FFWD REW

Voracious seal not cutesy-poo

Re: “Seal hunt methods continue to draw fire” by Tamara Goertz Viewpoint April 10-16 2008.

It’s Walt Disney’s fault. That chain-smoking Nazi sympathizer made a fortune giving every creature great and small a spunky personality and a cutesy-poo voice to go with it. And so when a voracious predator like the harp seal comes along with eyes a Hollywood press agent would die for all the protesters come out of the woodwork lattes in one hand ban-the-seal-hunt signs in the other.

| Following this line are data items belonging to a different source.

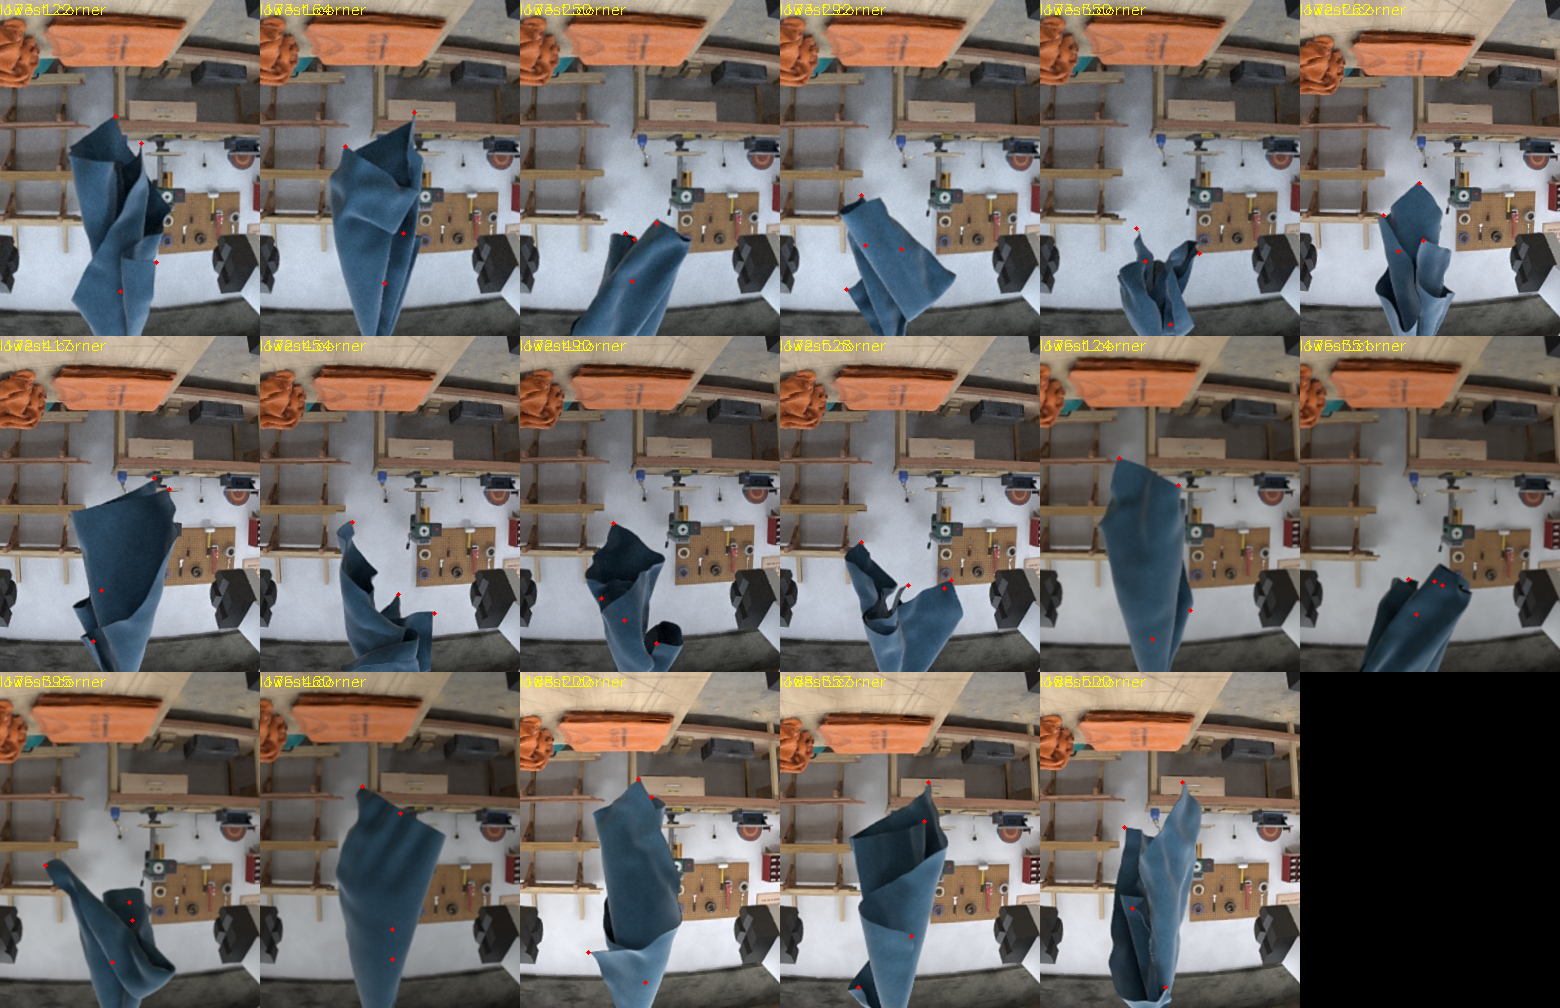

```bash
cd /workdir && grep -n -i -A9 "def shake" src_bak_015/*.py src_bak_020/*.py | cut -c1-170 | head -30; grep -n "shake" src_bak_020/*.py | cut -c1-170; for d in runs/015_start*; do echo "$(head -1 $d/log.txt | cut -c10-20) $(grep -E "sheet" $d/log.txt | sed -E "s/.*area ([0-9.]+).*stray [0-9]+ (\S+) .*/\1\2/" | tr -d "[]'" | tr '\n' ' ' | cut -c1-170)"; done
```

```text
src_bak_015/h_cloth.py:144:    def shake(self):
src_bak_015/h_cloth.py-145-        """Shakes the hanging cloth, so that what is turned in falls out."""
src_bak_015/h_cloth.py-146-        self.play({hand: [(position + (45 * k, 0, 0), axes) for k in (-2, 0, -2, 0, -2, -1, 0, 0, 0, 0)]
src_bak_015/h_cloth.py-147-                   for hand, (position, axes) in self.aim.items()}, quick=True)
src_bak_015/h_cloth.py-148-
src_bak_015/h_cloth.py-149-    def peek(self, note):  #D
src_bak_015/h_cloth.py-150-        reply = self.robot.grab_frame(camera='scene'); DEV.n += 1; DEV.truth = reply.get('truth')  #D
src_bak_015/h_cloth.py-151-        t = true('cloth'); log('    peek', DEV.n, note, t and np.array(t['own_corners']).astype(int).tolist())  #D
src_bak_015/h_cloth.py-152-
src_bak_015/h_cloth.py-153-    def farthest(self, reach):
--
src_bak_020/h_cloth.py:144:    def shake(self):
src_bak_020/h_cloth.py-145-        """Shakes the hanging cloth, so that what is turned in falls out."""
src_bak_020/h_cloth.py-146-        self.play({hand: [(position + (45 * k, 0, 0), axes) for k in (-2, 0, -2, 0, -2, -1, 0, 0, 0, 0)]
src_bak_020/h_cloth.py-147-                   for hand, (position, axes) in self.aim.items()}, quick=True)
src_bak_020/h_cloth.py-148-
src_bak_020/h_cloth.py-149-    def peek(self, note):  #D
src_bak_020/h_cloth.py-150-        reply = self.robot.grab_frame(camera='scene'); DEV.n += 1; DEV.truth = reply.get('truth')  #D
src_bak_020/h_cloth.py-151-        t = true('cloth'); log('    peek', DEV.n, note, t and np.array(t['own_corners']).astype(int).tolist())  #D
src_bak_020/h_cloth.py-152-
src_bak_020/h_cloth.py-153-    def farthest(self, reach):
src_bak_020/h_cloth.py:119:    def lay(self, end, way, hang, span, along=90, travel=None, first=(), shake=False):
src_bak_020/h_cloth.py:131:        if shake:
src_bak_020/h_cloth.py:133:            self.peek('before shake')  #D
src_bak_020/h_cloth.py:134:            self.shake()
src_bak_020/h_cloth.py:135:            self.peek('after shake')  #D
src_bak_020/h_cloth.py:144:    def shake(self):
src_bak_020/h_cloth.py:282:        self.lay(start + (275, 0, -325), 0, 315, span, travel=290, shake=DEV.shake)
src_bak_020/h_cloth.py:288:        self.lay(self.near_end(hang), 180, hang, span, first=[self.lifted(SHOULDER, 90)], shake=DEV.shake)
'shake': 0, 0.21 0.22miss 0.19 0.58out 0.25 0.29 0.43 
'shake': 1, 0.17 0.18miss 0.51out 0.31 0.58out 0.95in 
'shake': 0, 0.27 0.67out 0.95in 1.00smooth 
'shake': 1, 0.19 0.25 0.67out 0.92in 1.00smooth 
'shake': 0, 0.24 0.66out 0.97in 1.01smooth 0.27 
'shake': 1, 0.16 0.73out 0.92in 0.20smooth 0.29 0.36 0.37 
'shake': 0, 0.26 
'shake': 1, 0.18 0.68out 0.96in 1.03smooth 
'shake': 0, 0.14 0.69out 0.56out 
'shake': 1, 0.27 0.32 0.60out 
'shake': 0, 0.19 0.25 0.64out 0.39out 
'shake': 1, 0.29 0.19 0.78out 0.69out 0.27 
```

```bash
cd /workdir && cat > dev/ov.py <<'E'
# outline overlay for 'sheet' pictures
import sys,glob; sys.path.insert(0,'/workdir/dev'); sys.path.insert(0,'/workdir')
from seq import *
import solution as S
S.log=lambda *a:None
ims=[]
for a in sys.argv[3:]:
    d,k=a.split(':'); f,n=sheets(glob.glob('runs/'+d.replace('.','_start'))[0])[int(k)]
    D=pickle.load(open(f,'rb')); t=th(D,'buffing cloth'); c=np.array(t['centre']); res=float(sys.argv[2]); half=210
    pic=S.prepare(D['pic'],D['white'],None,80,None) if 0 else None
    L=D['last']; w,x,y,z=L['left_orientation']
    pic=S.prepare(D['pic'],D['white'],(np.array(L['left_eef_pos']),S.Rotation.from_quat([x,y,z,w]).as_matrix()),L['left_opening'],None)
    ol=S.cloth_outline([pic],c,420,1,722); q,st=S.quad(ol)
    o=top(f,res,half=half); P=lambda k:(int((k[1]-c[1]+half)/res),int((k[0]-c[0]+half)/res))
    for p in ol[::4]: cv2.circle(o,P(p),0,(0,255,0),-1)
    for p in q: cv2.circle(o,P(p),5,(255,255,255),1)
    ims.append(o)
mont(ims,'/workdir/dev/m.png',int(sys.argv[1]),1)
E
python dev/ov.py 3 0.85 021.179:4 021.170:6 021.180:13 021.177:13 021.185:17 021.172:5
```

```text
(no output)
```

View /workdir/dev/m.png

According to Wikipedia the harp seal is an ocean-going predator that can grow up to 180 kilograms and can live up to 30 years. It has an extremely low risk of becoming endangered. Its main predators are polar bears killer whales sharks the occasional walrus and man. Based on numbers from the year 2000 the East Coast harp seal ate 800000 metric tonnes of cod. Gee where did the fisheries go? If the hunt was cancelled double that number. Oh and let’s not forget that seal fecal matter when found in great amounts in the ocean is a leading cause of worms in codfish rendering them unmarketable.

What to do? Tell Newfoundlanders to take up macramé? Jig for squid? (Oh yes harp seals eat those too in alarming numbers.) And as far as there being no market for seal meat? Check the web. There are recipes so I assume the sealers feed their families with the meat. By the way have you ever been to the East Coast? You’ll meet some amazing folks. For the record I am not from the Maritimes.

My point is don’t judge a book by its cover. Nature has balances. Unchecked the seal population will continue to deplete a major world food source — the cod from the Grand Banks — and also wise up to your Uncle Walt.